The spring in winter

Vasantholsavam at Kanakakunnu Palace is not just about flowers, but also the traditional way of life, medicinal plants and healthy cuisine

Published: 24th December 2019 06:59 AM  |   Last Updated: 24th December 2019 06:59 AM   |  A+A-

A mother and child enjoying the flower show organised by the State Tourism Department at Kanakakunnu ground

Express News Service

THIRUVANANTHAPURAM: There is a flower that is creamy yellow in shade and which blooms unobtrusively, invisible to the naked eye. To catch it blooming, you need a microscope. To the naked eye, wolffia globosa appears as tiny granules. The aquatic plant is the smallest flowering plant and it doesn’t have roots. It floats on or just below the surface of the water. The aquatic plant was one among the many intriguing sights at the ongoing flower fest, ‘Vasantholsavam’, at the Kanakakunnu Palace ground.

A child examines the flowers

The city was draped in a riot of colours as the flower carnival began with a show of a variety of ornamental, medicinal, aquatic plants and herbs.

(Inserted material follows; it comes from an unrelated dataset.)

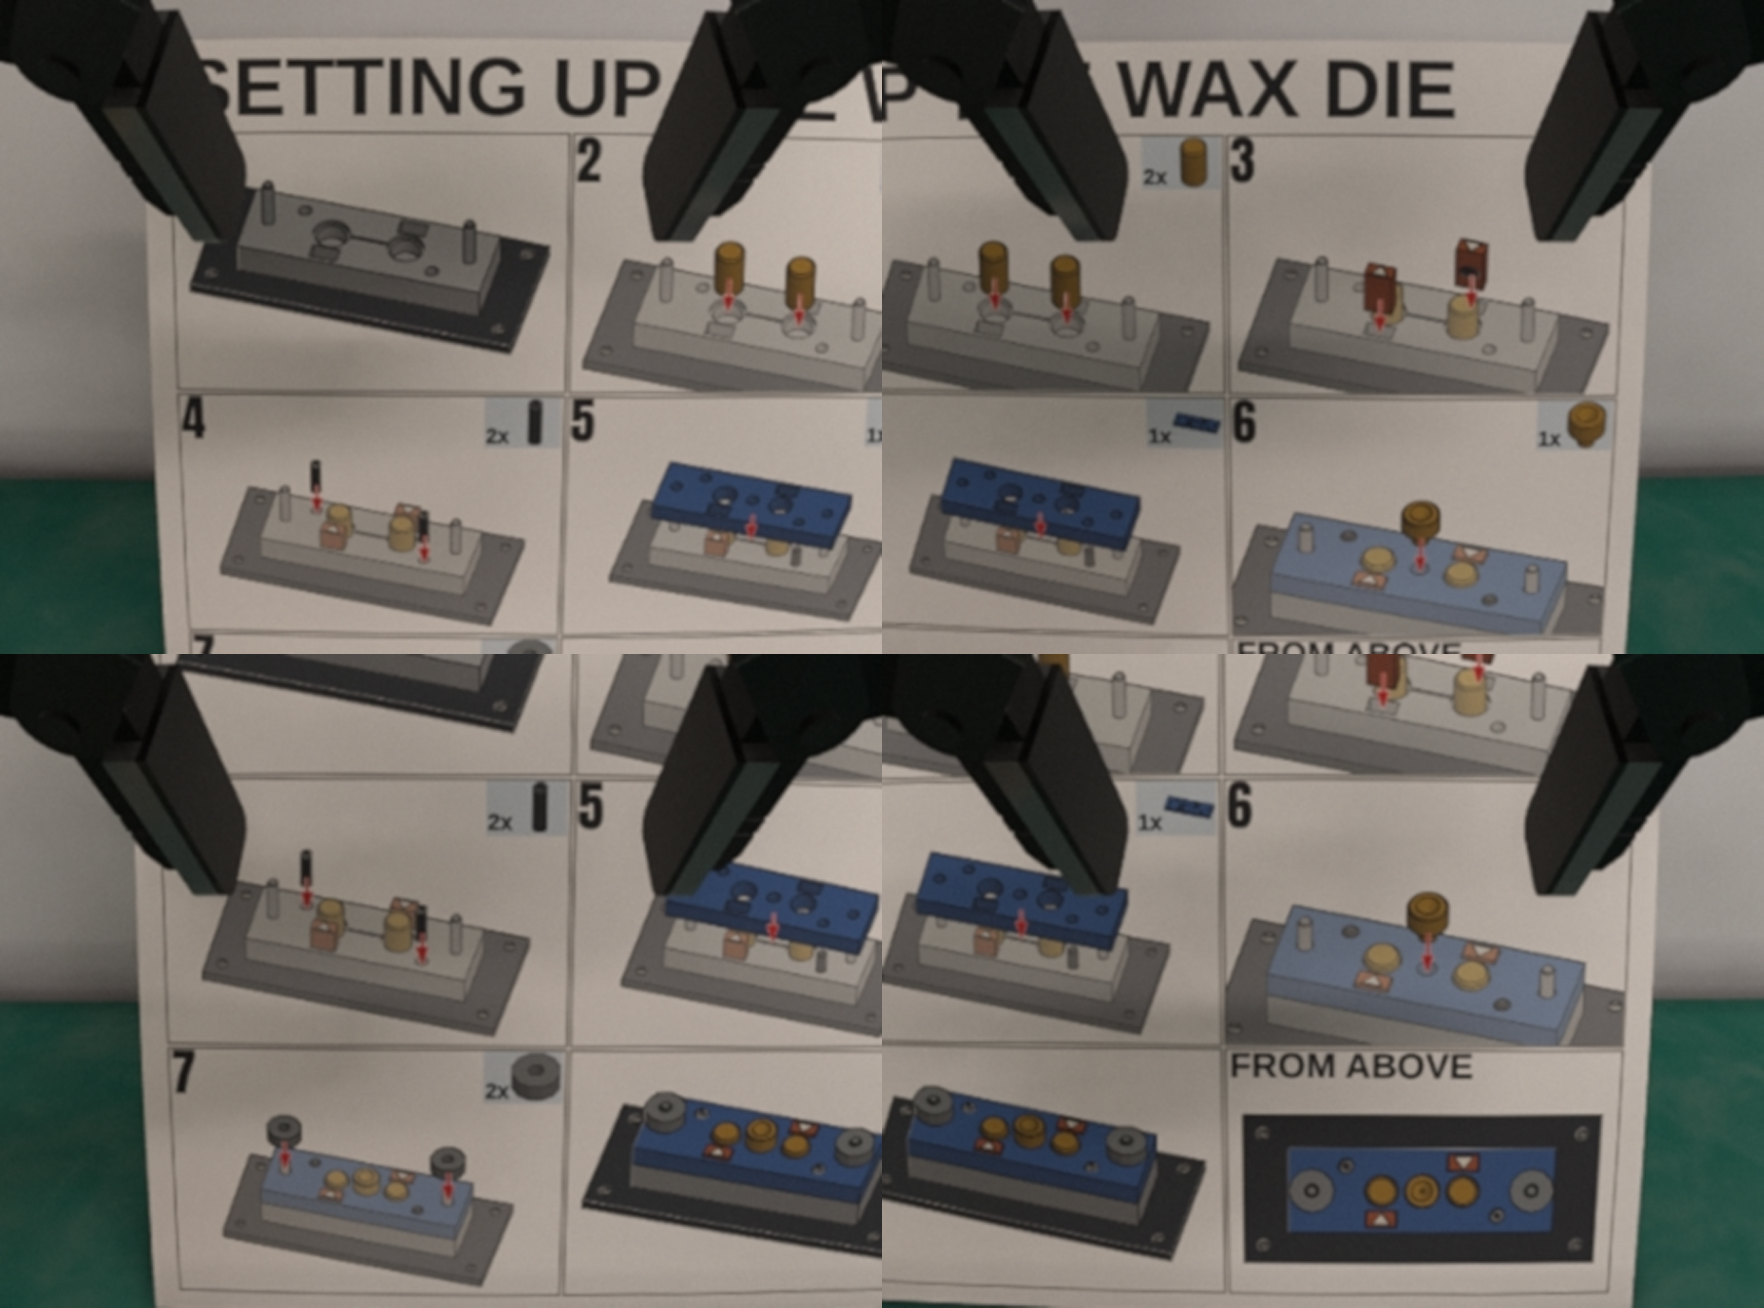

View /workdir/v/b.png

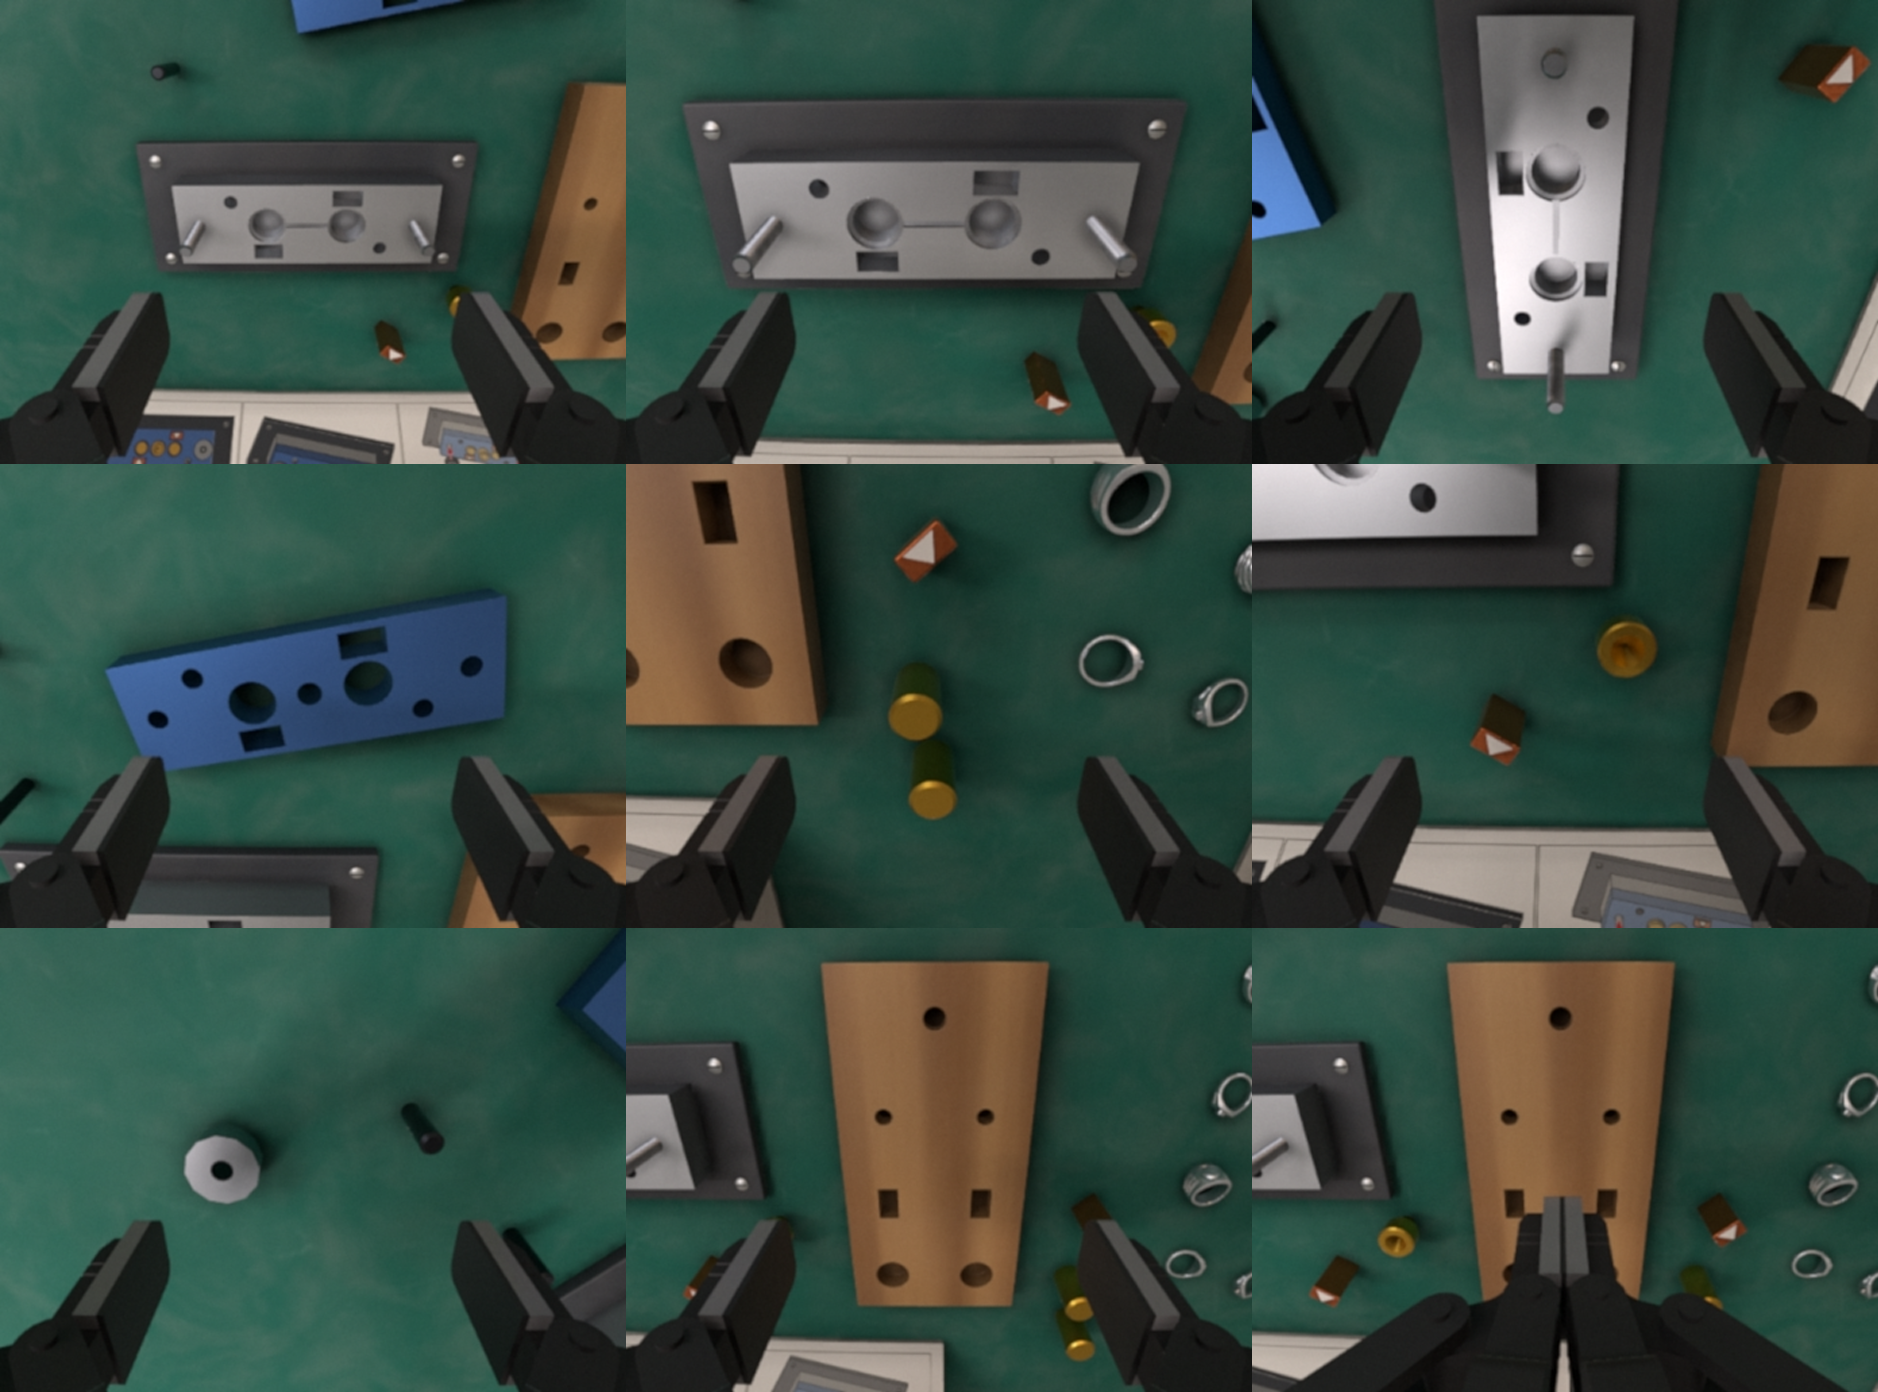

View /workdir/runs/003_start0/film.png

Beckoning one inside is a traditional house oozing an old-world charm. A tulasi thara (the sacred structure where the tulsi plant is grown) invites one into the thatched house, the floor of which is plastered with cow dung cake. A ranthal (traditional lantern) remains suspended from the ceiling. 

Traditional house
Several varieties of medicinal plants dot the front yard. Everything here is a call-out to the past. It has been envisioned to underline the importance of the age-old system of living in one with nature. The traditional house along with with the range of medicinal plants is the handiwork of the pharmacognosy unit of the Government Ayurveda College. 

“In the olden days, our homes were treasure troves of medicinal plants which would grow in abandon. If one caught a disease, the cure was right in front of your yard. But things have changed now, and people pop pills for even the smallest illnesses,” says Aravindan B, an employee of the Government Ayurveda College. 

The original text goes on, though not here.